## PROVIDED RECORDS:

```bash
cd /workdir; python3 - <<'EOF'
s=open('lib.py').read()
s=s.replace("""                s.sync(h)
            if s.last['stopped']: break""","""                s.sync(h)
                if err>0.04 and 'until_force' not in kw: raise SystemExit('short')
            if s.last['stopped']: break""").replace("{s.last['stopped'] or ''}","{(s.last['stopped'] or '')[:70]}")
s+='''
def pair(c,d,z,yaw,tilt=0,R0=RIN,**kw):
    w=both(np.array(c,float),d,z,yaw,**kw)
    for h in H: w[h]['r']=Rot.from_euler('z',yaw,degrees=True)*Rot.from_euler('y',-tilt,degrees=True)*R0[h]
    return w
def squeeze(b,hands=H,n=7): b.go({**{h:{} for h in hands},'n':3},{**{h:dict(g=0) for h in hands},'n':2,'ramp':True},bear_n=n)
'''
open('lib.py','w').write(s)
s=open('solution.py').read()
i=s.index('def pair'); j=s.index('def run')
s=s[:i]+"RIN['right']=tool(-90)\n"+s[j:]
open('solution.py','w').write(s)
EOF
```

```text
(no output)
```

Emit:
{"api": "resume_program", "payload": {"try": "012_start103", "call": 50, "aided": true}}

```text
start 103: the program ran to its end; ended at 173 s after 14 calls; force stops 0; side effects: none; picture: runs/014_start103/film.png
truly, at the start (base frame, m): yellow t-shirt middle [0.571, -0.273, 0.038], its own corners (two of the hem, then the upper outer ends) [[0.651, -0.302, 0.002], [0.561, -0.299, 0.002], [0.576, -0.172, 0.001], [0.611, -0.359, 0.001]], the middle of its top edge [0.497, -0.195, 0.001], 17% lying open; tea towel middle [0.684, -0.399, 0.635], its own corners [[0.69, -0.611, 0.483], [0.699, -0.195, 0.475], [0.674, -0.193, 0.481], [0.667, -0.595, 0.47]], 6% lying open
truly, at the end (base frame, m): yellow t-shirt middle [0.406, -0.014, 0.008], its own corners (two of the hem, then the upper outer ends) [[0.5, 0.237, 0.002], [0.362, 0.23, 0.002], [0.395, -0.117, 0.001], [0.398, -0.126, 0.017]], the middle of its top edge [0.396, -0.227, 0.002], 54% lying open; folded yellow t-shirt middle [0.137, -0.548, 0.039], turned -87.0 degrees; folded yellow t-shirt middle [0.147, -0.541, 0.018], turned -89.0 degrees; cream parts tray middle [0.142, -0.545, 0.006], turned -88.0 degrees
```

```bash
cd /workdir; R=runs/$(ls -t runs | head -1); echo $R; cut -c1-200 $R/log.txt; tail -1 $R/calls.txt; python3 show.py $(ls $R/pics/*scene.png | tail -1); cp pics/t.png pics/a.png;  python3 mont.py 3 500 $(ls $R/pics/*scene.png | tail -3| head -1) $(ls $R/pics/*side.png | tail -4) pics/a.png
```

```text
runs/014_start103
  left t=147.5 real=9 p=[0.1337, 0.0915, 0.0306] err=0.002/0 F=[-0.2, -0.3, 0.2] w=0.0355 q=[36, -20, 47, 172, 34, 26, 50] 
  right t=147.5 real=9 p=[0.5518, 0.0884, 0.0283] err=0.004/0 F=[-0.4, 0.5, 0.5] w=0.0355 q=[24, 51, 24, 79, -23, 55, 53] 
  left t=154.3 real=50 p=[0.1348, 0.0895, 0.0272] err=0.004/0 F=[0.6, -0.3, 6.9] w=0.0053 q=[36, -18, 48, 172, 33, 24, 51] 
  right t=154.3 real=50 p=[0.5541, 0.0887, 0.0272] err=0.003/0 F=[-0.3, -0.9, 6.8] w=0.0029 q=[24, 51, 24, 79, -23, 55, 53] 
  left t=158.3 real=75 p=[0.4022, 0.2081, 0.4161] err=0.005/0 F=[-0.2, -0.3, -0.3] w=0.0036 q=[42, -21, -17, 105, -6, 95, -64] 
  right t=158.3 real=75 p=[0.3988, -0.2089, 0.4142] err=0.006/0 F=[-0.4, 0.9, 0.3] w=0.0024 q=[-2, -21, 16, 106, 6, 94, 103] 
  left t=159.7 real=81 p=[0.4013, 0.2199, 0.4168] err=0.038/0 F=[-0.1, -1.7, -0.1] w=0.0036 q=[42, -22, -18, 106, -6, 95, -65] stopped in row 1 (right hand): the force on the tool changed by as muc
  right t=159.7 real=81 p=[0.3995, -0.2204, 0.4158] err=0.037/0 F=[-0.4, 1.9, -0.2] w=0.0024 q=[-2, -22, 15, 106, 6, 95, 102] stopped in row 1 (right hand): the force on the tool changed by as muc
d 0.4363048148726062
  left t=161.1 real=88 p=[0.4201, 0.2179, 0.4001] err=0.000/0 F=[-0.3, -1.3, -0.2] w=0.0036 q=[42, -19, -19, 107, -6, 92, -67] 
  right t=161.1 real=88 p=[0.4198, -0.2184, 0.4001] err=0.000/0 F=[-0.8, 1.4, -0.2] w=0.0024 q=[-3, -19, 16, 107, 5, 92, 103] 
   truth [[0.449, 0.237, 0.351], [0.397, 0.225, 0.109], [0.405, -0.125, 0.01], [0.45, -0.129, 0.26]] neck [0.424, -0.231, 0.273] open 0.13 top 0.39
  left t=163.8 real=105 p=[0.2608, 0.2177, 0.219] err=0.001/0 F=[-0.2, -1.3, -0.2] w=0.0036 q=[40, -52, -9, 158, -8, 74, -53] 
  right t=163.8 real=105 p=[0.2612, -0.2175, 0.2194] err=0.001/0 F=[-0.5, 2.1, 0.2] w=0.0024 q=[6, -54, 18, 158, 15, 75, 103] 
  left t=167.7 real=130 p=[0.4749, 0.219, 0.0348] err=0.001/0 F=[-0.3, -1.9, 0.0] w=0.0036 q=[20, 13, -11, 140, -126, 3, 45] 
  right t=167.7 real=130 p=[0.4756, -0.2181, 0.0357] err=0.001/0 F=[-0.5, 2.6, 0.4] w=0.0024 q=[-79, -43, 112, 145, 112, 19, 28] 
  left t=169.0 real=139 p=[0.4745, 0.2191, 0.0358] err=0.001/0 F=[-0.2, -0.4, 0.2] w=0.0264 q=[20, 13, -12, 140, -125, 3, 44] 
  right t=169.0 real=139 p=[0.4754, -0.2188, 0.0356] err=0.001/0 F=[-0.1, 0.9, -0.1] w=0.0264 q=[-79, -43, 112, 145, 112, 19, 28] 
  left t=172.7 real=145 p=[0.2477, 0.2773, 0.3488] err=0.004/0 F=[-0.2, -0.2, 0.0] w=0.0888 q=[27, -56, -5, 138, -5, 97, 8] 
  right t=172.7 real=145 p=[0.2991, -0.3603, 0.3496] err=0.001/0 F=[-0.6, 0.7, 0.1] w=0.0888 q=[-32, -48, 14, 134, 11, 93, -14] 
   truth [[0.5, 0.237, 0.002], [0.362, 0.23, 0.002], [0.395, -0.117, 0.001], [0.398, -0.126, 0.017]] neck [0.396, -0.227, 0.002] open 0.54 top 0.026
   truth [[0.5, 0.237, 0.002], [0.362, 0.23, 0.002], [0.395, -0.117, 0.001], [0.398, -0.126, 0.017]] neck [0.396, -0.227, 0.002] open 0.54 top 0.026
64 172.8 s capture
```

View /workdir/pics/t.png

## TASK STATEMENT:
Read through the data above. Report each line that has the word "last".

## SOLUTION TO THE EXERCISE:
            if s.last['stopped']: break""","""                s.sync(h)
            if s.last['stopped']: break""").replace("{s.last['stopped'] or ''}","{(s.last['stopped'] or '')[:70]}")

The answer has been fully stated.